LIM JIA YI


Lim Jia Yi is a second-year undergraduate at Nanyang Technological University,
with a major in Linguistics. When not deeply invested in the lives of fictitious
characters on her tiny phone screen, she sings. Kind of. Mostly bathroom, but
sometimes on stage. She is also currently working on her first manuscript.






Venus flytrap

instead a body dangles raw.

instead there is hair lining her intestines like zipper teeth. it is for the tongue they cut out of her. they do not know her hair makes hands, makes chokeholds for the buds she lost.

instead she braids the heads into hair into tongue. she goes in their mouths, in between their willing legs. her fingers dissolve to stumps but cutting is necessary for regrowth. she will lose a part of herself today but tomorrow, the bones of her fingers will grow in their throats and she will climb into their bellies.

instead she holds herself open with the knobs of her leftover thumbs. they will come, they've always liked a challenge.

instead her folds close. they are half-in, half-out. soon, she will see the white of bone, white of eyeballs impaled on her finger. she will peel them, skin to seed and then she will spit out what is left between her legs.






in manzhouli, there is an elephant sitting still

she was migrating, all feet and no thumbs.

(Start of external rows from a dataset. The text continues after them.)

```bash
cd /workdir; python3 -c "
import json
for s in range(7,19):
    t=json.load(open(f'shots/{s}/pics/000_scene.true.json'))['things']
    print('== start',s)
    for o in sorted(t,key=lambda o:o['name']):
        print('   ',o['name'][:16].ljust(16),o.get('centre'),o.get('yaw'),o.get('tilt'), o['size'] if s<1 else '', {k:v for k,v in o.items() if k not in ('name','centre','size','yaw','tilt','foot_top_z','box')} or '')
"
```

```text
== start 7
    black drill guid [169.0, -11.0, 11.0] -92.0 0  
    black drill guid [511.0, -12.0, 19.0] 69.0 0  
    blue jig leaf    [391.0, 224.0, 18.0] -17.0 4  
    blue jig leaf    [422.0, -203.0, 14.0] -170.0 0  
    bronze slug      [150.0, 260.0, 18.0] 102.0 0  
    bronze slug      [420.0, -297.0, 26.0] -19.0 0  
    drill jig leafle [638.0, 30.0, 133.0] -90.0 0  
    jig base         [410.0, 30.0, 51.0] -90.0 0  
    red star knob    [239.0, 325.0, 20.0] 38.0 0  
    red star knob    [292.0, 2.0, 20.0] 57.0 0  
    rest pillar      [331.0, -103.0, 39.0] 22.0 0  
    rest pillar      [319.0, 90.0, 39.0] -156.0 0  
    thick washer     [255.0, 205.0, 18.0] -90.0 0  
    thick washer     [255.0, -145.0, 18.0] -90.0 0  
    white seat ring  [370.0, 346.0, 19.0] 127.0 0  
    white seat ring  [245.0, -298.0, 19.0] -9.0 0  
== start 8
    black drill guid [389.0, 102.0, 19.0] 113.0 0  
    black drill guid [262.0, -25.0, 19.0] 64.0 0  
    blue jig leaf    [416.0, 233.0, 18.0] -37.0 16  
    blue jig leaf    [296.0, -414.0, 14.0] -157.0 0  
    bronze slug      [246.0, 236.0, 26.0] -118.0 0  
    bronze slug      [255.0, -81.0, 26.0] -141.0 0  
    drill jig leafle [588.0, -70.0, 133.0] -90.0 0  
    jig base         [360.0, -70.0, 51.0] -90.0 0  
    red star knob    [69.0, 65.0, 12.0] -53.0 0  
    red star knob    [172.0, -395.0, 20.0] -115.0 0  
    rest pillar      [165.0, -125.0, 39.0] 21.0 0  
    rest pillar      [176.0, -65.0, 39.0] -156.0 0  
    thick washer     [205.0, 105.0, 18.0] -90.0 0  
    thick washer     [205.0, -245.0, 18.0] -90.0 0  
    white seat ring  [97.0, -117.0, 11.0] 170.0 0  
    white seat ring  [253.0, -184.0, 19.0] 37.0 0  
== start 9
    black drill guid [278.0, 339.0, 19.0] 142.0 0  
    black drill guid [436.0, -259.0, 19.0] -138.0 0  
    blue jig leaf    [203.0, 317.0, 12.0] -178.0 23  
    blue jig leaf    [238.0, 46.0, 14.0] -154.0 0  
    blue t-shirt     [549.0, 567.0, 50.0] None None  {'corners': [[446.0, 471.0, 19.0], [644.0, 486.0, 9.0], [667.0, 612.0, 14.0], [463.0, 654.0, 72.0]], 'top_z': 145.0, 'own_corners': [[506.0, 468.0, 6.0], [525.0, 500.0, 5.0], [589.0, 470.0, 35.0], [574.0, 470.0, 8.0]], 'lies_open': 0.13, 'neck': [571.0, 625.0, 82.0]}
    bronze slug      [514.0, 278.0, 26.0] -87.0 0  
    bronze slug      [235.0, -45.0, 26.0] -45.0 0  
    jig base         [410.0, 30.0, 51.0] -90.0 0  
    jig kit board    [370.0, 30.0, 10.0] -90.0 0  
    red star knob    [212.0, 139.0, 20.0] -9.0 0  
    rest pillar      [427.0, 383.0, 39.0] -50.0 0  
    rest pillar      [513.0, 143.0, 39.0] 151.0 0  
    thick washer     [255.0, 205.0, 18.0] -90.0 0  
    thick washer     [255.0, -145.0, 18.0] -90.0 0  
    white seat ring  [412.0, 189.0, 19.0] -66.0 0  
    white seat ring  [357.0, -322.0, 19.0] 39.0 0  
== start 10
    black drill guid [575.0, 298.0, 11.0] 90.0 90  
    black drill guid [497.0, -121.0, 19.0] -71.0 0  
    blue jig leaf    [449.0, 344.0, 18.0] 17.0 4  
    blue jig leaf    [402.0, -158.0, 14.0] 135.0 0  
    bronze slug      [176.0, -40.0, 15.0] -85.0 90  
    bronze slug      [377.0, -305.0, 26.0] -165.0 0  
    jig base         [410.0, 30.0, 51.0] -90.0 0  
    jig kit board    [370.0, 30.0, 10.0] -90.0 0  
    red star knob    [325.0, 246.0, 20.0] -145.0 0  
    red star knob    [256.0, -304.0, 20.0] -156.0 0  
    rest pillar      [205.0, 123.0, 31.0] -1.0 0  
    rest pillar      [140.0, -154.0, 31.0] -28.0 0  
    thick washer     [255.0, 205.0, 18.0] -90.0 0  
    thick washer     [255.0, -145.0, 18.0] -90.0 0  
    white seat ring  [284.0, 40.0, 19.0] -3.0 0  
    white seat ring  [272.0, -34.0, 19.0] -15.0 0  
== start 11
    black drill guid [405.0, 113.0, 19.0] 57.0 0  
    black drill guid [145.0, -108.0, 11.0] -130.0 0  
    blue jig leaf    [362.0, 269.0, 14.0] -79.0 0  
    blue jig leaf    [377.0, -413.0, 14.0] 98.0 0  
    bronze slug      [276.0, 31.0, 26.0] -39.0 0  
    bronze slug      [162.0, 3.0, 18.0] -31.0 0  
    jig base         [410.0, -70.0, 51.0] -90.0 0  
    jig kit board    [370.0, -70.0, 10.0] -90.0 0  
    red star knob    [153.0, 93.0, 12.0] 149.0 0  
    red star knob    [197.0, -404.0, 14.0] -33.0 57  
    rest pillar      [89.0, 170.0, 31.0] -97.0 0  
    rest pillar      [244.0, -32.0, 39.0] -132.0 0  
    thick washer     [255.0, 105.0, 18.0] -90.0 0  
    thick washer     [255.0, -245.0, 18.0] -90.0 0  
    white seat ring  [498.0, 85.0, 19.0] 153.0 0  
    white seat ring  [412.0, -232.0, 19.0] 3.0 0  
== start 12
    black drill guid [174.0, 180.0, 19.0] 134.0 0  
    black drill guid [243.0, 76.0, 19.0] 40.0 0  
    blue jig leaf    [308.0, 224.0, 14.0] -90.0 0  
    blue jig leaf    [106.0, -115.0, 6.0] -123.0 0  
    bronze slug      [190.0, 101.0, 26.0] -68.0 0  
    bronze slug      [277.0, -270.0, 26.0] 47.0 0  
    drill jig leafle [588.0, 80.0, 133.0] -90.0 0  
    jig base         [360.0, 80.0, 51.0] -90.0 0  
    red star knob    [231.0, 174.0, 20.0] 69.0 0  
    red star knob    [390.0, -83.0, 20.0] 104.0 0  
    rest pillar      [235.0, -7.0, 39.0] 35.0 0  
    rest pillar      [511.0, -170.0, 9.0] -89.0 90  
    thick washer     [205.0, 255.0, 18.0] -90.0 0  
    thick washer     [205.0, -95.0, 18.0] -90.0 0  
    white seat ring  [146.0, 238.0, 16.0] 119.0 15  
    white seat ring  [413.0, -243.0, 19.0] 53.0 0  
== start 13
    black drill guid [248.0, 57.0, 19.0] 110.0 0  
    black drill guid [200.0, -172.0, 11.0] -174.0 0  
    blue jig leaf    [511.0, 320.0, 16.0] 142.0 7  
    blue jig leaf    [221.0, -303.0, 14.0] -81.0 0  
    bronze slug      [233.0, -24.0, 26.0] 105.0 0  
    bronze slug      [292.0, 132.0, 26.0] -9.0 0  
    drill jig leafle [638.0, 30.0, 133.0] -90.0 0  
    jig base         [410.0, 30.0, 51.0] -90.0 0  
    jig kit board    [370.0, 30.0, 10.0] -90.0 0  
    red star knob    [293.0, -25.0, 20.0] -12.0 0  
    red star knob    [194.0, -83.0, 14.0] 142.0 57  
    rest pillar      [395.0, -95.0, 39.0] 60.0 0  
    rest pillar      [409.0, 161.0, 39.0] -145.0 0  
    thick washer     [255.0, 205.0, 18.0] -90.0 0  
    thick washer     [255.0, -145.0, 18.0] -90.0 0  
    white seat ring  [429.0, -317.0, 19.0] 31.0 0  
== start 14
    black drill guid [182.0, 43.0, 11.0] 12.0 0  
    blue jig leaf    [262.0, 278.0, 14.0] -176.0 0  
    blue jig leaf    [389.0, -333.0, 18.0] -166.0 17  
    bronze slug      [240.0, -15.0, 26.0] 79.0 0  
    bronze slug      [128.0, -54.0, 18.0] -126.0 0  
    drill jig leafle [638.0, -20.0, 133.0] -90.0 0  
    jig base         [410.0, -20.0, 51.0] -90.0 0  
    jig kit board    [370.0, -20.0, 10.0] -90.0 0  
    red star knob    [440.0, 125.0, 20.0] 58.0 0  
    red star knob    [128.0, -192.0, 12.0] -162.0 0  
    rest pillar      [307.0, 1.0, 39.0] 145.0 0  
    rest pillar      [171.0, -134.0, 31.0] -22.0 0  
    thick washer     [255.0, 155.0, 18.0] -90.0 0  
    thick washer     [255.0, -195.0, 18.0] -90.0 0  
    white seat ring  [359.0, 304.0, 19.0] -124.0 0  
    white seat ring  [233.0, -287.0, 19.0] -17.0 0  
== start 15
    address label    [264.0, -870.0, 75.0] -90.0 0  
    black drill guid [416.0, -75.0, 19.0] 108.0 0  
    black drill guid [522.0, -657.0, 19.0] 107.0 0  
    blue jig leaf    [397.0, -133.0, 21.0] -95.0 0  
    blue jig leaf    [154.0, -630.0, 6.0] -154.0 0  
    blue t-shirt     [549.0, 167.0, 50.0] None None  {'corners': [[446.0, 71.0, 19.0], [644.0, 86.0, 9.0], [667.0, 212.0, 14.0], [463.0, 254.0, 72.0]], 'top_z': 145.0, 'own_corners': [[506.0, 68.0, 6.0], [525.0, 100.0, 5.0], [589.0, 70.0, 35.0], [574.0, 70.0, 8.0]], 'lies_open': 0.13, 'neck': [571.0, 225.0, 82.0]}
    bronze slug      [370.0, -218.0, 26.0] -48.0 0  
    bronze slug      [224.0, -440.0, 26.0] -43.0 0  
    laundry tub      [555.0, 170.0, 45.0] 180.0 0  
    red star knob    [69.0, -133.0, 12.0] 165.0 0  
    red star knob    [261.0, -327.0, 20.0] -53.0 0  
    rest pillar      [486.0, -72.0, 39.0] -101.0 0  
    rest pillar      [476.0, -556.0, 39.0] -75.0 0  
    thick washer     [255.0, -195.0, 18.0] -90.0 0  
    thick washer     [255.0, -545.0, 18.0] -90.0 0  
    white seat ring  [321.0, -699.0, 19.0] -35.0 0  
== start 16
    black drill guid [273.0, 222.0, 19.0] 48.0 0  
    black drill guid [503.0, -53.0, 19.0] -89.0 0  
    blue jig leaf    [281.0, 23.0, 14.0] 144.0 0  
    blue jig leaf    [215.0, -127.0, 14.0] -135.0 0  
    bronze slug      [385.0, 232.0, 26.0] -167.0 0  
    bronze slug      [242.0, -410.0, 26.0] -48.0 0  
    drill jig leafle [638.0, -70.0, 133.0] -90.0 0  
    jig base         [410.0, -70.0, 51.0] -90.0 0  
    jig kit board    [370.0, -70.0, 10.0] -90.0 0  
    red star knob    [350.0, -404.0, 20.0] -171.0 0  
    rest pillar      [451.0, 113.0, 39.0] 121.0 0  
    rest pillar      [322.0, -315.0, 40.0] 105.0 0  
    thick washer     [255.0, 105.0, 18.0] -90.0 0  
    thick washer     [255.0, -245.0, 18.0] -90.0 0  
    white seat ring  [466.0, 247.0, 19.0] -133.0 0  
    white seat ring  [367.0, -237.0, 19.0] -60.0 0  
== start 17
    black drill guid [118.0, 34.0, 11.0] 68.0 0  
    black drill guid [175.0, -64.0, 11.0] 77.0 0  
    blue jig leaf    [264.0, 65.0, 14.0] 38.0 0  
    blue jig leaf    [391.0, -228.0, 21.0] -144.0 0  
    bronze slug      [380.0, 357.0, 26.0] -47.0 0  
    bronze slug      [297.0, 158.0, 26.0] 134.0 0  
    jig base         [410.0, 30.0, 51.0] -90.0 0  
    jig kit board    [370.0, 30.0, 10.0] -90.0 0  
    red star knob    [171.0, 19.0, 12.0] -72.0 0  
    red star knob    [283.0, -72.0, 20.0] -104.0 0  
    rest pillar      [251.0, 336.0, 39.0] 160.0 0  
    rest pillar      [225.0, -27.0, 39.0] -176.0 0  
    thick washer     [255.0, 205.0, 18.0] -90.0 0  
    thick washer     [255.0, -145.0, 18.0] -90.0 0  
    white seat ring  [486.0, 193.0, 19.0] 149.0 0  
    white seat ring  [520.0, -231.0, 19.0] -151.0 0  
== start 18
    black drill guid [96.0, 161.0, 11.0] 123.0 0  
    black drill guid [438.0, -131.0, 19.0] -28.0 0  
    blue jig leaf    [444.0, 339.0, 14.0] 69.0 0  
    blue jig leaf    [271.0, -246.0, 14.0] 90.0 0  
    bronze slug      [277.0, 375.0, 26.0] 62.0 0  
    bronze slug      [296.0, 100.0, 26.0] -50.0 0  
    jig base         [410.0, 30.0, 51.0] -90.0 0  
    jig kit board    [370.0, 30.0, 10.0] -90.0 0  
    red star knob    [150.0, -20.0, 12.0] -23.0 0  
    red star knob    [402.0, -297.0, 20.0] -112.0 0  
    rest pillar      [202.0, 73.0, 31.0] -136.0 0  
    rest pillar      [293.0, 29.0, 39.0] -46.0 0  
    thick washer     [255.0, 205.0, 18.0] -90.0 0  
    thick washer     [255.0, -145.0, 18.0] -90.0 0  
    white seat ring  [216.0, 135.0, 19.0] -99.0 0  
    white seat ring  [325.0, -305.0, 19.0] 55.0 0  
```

along the way, she prints children into the gravel with her heavy body like that would keep them alive but she makes it to manzhouli with only crushed basalt in her wake. she sits, trunk and leg and abdomen to ground — she can almost feel her children this way. it is there she does not move

— does not remember how long the wings of a dragonfly have been humming grooves into the sides of her skull. her lumbering body is a nest for eggs of the birds and the bees. they like the inside of her ears the best, and she lets them grow young in the crevice. she can't have her own, anyway.

it is almost routine now how the bus tyres shriek and the birds and the bees scatter and she waits a beat then two for the footsteps to come. they rattle skittishly over her gravel-children, forks glinting dully together with the wedding rings on proud erect fingers.

look like dim sum paper, one of them crows, fork waving in the air. how long has it been since she's lifted her trunk to the sky, bleached the underside of it? dust collects in the space between the beginning of her tusks and where her tongue ends. her perforated ears crinkle in the diesel cloud.

behind her, the sun crosses its legs over the mountain.

she rumbles once, twice. it comes from a place in her body she no longer remembers. nearby, an engine mumbles, thrums and whines. a gaggle of visitors emerge with their forks into the tepid sky.